On a wonky-looking wooden chair, beneath ribbons of faintly glowing bulbs hanging from the ceiling, sits a small retro amplifier and, well, that’s literally about it for this show visuals – wise save for some subtle lighting shifts.
Effectively using the audience as its cast and characters, When We Embraced is an adventurous, playful and inventive little wonder by FallenFromGrace—the Newcastle-based performer and theatre maker Tom Walton—whose voice crackles from the speaker. And, though he never appears, is clearly watching us all somehow (camera? a crack in the curtain?).

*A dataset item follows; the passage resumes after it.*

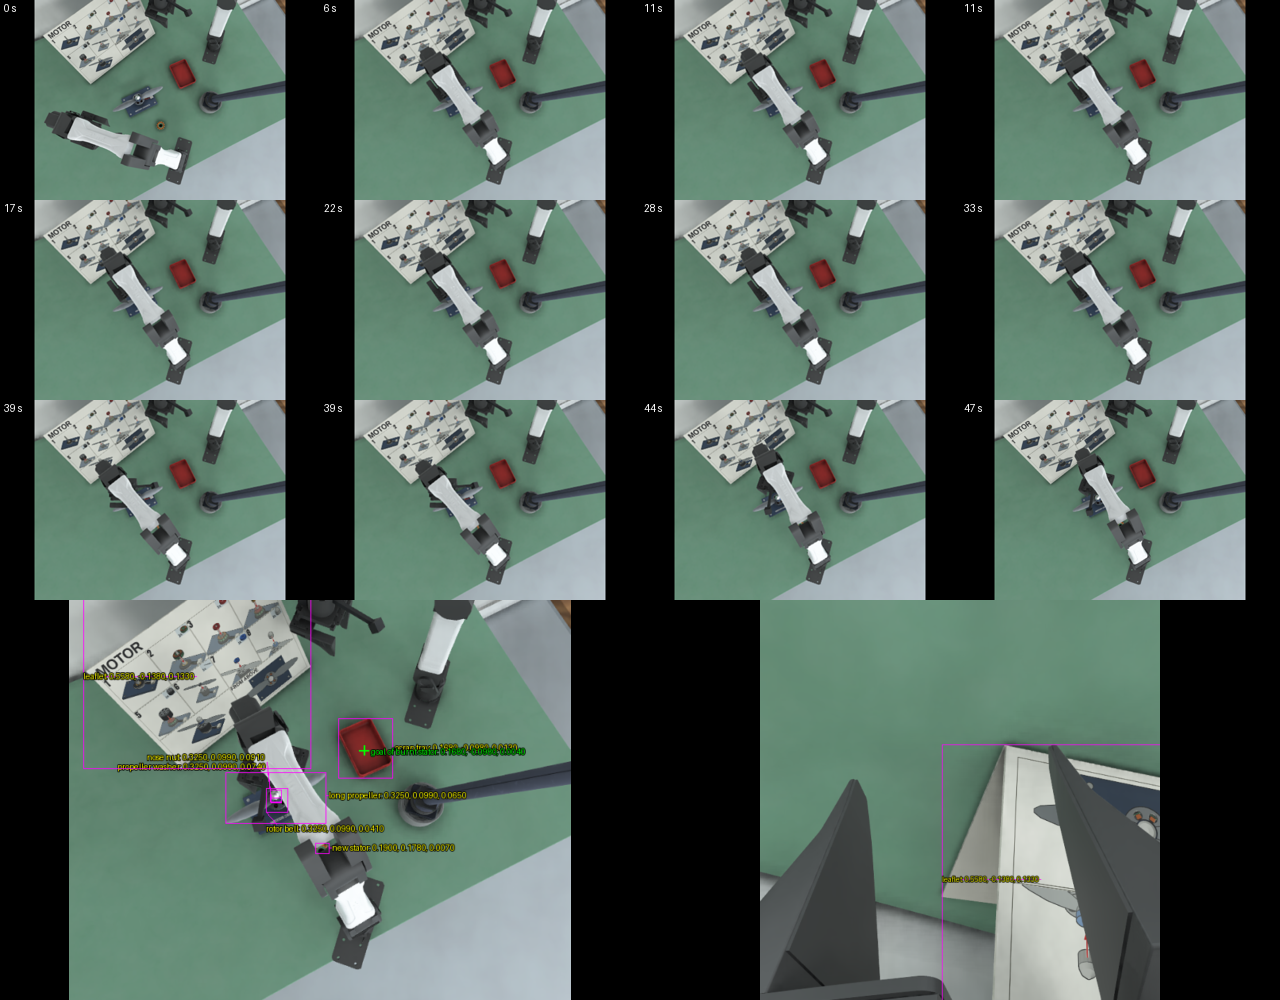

Singled out individually by their appearance, nearly everyone in the room is at some point each made a surrogate vessel through which a variety of witty, whimsical and poignant thoughts, reflections, memories and emotions are eloquently transmitted. Though everyone understandably gets quite self-conscience when the spotlight falls on them, Walton’s intention is never to humiliate anyone, but rather use his crowd and their natural awkwardness to benignly illuminate the grace of social interaction. Fate after all brought each of us this far together today, and as he puts it, “in this room there is potential.”
Two people in particular – the extraordinary-ordinary man and “our hero”, a lady who’d by all squirming appearances would like for the floor to open and swallow her – are led on a journey ultimately to a contact of sorts. Like most people in the room I imagine, I’m silently delighted it wasn’t me that was picked, but the arc and outcome of this pair’s experience, however faltering, is nevertheless inspiring and not a little heart-warming to see.